40 thoughties

THE UK TOP 40. Why were the charts always of 40? Anyway. This is our 40th post. Hooray and all that. We’ve made our own top 40 of the things that make us who we are. The sum of the parts etc… we are a product of our experiences. And what not.

PANDA:

1- When I was three before some major spinal surgery to remove a large lump from my back. I was convinced coffee beans would tumble out of it like the Nescafe add going round in 1983. (I’m not sure if they did or not)

2- In 1985 at age 5 every single afternoon when my sister got in from school we would watch the making of thriller followed by the young ones. (Every morning I would watch Mary Poppins)

3- When I was 6 years old we went on a family holiday to Spain. My Dad cocked his leg up in his tiny 1980’s shorts and little Dave popped out. Very disturbing.

4- We moved into a new house in 1986, the old man who had lived there previous had raised a Black Bird and trained it to knock on the window for bread every morning. It continued to do so after we had moved in for one whole year.

5- In this same house I awoke in the middle of the night thinking I had seen the ghost of a cat. Only to realise it was my *actual* cat.

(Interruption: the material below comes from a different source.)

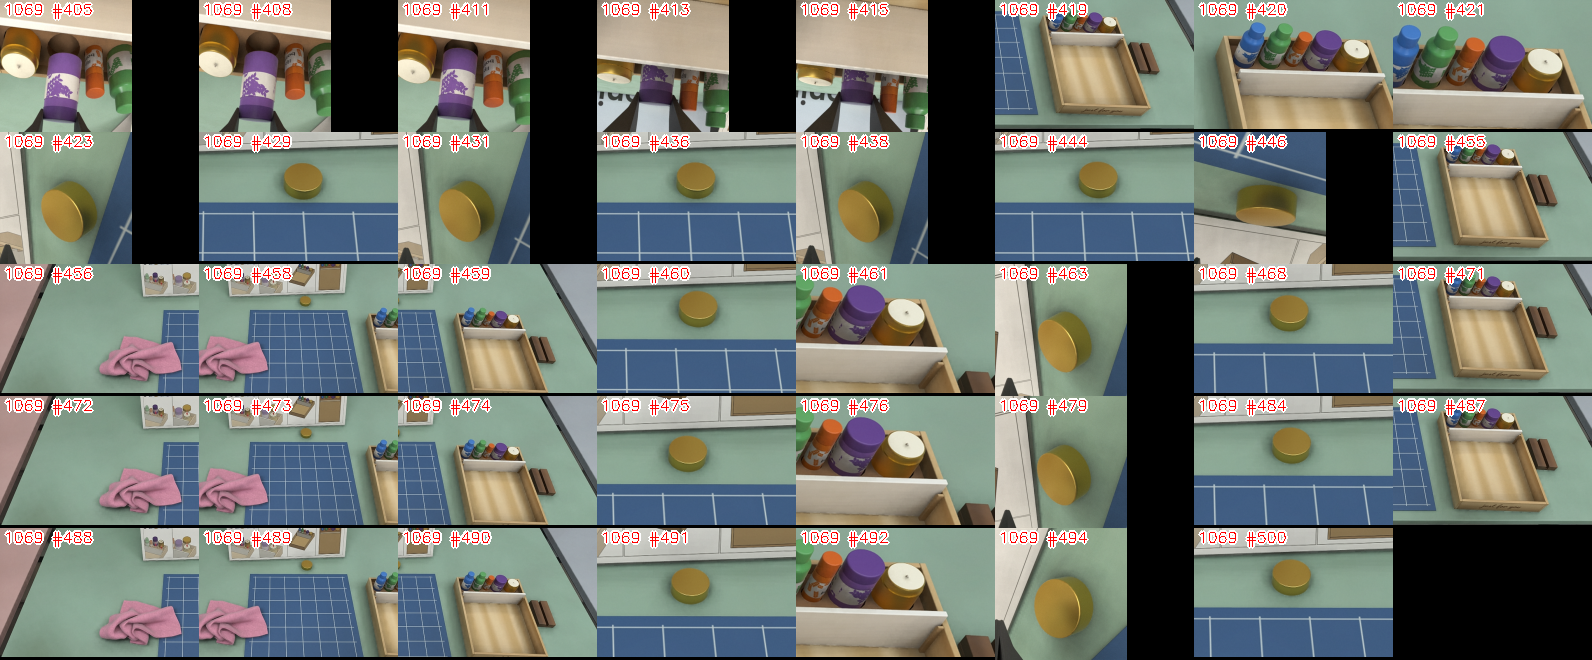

6- My big brother, the man who once threatened to punch me through a wall and kick me down the stairs if I showed off in front of his mates. Went into a coma when I was seven. I was the first person he asked for when he woke up.

Majoroops

Majoroops

7- I was once a very chubby majorette and made everyone coo in the Dagenham carnival when I dropped my baton.

8- When I was 6 years old on holiday In Austria, my Mum and Dad made me do my Margaret Thatcher impression to a pub full of people.

9- When I was 12 a trod on a stone down the beach, it didn’t heal. Eventually when a Dr made me close my eyes whilst he stuck a pin in my foot we realised I couldn’t feel either of my feet.

10- Because of the cut that wouldn’t heal I had to wear a hideous foam boot. My brother drew a Nike air symbol on the side to make me look cooler.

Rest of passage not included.